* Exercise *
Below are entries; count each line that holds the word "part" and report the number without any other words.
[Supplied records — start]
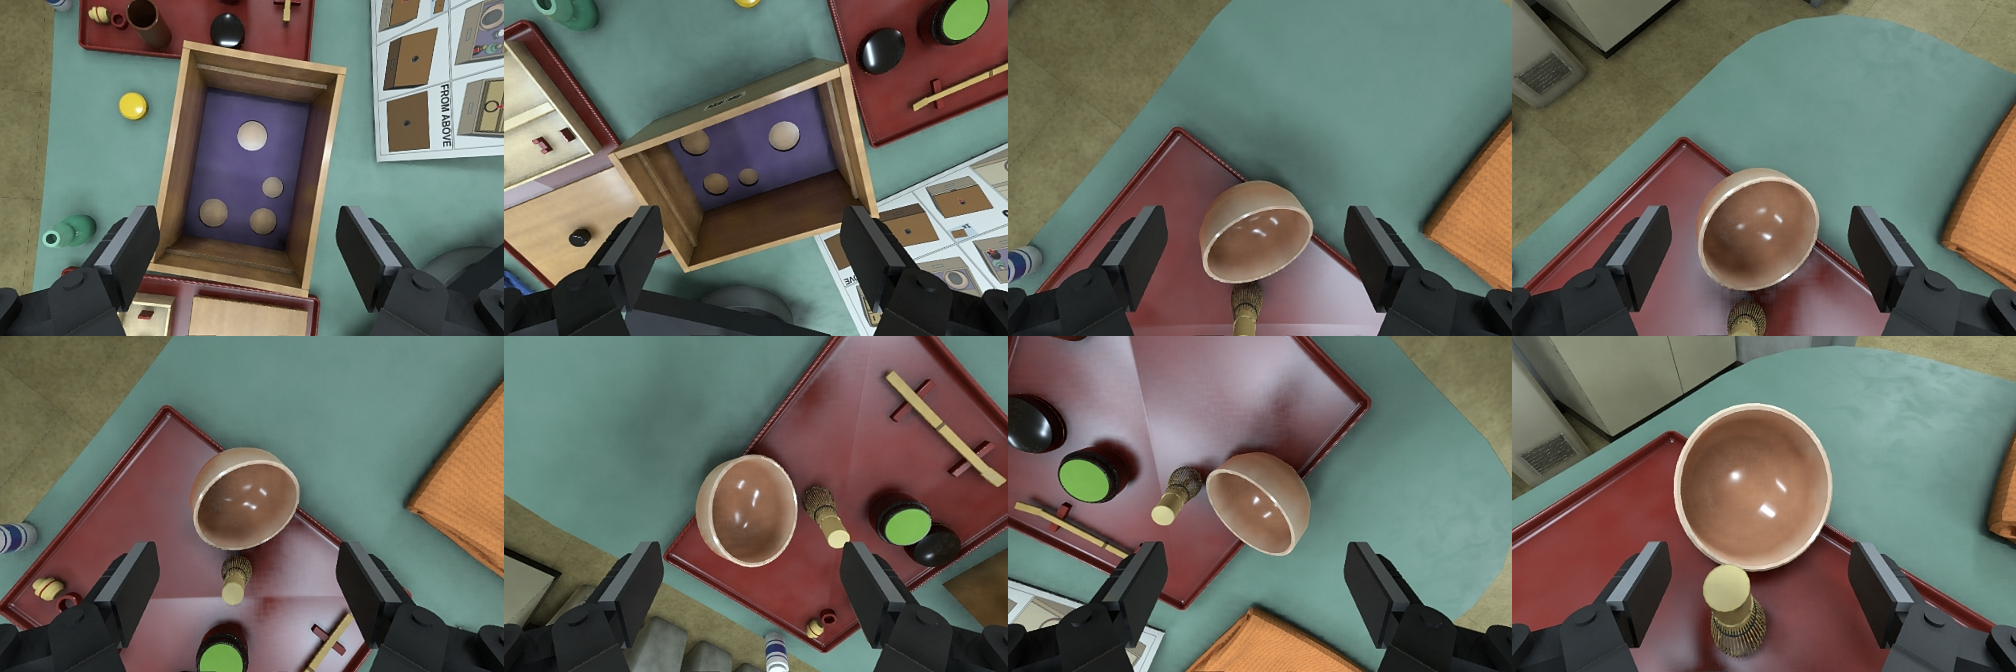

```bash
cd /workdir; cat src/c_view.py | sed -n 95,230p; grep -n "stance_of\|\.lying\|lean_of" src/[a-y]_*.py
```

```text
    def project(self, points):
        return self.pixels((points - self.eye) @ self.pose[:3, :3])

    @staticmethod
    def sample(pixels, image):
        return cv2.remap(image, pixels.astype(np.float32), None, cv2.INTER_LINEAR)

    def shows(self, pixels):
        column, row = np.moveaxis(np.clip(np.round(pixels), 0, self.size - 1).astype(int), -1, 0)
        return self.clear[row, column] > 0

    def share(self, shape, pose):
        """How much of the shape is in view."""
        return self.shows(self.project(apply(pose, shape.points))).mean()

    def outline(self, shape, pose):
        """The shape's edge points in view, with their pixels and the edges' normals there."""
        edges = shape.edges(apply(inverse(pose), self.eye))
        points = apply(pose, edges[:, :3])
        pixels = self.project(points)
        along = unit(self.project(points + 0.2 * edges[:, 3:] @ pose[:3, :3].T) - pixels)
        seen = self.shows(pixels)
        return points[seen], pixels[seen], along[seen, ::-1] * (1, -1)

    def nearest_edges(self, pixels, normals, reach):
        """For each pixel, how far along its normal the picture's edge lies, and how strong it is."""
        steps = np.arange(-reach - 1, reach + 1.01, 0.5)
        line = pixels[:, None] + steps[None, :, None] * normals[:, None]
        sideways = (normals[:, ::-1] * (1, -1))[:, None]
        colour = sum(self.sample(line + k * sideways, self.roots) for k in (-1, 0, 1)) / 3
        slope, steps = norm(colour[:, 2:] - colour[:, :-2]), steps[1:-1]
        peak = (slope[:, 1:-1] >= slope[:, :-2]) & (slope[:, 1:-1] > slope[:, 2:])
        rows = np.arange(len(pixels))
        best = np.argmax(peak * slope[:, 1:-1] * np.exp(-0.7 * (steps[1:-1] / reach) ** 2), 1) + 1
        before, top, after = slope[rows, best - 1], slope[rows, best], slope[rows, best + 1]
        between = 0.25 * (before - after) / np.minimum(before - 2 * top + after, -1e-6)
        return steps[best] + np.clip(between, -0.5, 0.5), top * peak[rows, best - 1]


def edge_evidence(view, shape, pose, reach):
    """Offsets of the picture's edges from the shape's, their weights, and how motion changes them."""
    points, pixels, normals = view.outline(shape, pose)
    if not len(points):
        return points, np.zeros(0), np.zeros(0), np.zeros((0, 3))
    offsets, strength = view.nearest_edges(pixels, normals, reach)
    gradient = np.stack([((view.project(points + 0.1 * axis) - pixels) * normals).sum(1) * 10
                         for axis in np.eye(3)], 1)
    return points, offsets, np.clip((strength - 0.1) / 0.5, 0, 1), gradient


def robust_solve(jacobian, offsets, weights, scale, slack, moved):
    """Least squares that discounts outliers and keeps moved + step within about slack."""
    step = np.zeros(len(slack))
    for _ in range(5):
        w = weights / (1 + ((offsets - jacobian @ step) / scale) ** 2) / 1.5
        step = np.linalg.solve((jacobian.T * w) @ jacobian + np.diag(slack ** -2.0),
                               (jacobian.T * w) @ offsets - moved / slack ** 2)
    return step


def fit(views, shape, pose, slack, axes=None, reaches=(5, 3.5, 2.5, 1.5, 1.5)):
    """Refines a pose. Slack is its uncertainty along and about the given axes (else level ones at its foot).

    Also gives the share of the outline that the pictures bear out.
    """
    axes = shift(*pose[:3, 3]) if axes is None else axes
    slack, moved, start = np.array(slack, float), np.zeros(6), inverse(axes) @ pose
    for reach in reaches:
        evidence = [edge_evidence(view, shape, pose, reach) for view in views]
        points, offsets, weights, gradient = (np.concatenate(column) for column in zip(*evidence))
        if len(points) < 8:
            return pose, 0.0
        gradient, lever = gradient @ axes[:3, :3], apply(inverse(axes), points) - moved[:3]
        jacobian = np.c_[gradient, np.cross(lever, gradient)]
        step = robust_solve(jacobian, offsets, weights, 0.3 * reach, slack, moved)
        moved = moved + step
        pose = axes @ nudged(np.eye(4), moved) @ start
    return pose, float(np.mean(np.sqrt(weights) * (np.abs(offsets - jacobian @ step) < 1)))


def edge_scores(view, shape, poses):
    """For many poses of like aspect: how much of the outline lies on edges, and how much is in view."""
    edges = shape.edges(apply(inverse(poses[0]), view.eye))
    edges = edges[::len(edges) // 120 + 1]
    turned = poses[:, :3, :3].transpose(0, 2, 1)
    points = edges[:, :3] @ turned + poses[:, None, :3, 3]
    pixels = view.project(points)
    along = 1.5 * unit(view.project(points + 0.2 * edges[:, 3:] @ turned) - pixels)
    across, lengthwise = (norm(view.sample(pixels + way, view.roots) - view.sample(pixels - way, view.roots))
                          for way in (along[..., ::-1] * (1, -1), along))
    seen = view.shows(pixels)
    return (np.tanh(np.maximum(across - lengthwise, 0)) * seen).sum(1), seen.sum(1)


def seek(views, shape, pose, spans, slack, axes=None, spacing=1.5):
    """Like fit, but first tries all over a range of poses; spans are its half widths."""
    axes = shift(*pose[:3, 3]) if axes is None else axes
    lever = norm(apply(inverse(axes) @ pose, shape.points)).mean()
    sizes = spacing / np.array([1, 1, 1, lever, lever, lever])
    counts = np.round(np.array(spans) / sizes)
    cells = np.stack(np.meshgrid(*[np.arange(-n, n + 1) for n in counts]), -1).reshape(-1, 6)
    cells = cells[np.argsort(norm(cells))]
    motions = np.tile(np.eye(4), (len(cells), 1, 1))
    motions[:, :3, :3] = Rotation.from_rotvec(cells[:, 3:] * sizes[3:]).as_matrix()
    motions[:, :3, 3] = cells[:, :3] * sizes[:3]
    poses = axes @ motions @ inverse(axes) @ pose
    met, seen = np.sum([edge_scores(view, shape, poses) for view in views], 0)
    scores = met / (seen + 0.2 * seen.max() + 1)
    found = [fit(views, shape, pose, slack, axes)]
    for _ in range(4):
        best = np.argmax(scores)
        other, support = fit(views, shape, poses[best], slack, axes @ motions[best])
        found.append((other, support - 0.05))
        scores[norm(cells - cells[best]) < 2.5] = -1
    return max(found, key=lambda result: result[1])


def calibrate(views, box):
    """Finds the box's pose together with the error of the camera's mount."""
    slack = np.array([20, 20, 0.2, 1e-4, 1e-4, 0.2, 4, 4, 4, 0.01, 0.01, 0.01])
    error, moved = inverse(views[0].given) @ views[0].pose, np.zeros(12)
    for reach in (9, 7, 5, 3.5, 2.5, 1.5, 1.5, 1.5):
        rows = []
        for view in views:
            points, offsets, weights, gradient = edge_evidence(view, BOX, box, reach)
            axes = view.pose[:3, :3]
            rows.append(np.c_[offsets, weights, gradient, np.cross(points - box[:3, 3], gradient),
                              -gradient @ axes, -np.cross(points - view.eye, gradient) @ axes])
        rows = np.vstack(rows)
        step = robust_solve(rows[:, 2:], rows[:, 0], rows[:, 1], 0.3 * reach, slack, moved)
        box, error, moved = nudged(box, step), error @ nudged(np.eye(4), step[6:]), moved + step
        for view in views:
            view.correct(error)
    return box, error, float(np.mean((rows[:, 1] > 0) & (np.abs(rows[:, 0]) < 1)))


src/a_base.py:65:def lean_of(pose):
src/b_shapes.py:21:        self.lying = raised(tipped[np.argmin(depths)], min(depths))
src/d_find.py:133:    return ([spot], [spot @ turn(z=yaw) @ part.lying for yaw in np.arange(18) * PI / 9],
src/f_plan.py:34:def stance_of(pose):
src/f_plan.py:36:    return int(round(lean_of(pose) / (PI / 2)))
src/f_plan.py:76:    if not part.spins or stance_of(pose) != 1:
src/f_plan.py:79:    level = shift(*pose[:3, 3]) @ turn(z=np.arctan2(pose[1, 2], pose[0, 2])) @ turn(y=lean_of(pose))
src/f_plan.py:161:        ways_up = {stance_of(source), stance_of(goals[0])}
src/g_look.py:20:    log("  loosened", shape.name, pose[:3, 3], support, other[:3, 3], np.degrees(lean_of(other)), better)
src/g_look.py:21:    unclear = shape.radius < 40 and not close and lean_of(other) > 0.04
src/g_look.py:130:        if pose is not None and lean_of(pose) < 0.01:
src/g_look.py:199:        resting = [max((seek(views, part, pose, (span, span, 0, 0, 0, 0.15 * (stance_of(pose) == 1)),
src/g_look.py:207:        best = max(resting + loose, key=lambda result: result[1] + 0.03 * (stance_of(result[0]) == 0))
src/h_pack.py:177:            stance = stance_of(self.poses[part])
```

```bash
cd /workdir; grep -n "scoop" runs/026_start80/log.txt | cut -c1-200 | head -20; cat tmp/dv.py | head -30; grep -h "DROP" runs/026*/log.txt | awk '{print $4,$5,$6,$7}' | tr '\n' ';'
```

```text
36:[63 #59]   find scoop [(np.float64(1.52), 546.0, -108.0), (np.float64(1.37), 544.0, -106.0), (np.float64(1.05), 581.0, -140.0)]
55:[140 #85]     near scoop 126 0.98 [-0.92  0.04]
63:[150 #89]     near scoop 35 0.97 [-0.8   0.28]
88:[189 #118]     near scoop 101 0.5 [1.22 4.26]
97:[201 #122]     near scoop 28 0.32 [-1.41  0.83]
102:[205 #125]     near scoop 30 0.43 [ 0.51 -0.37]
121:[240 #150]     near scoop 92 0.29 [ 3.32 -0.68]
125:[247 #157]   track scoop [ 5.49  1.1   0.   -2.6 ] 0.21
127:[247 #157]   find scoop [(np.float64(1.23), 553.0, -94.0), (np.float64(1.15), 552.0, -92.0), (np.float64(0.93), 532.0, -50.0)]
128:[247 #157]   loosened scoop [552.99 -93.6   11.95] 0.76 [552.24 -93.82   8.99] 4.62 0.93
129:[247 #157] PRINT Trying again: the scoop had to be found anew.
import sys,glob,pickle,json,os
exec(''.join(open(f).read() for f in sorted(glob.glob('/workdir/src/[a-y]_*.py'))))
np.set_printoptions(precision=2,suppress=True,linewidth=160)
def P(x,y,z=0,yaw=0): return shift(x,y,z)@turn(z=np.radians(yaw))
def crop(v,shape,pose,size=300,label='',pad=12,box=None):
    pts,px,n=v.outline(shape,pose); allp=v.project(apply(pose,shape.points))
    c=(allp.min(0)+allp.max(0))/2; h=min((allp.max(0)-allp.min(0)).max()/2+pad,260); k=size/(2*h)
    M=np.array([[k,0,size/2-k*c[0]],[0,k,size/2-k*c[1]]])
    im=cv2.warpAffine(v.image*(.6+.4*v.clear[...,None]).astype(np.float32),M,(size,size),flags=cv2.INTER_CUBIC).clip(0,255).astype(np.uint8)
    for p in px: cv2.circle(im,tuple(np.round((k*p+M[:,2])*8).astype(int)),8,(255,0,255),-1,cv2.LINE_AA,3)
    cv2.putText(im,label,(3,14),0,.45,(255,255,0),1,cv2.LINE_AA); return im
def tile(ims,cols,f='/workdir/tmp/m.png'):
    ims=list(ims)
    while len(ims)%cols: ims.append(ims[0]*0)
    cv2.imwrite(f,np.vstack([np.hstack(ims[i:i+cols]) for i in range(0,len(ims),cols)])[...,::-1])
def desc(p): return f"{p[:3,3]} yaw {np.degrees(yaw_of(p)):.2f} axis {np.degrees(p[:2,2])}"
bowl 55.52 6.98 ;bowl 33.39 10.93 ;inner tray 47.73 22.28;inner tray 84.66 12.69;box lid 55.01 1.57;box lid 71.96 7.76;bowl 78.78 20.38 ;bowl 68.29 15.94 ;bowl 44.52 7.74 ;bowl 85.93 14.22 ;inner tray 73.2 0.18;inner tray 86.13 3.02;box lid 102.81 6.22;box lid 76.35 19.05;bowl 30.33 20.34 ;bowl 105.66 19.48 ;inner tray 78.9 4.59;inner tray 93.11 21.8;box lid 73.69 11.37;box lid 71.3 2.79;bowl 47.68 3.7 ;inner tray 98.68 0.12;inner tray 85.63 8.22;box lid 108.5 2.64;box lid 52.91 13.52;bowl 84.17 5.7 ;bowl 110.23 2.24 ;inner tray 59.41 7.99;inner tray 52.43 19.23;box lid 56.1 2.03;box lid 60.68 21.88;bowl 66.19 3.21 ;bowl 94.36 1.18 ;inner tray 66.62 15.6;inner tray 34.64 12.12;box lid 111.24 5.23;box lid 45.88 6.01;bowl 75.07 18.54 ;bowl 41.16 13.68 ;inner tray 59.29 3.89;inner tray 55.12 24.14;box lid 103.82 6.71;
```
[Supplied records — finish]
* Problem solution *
4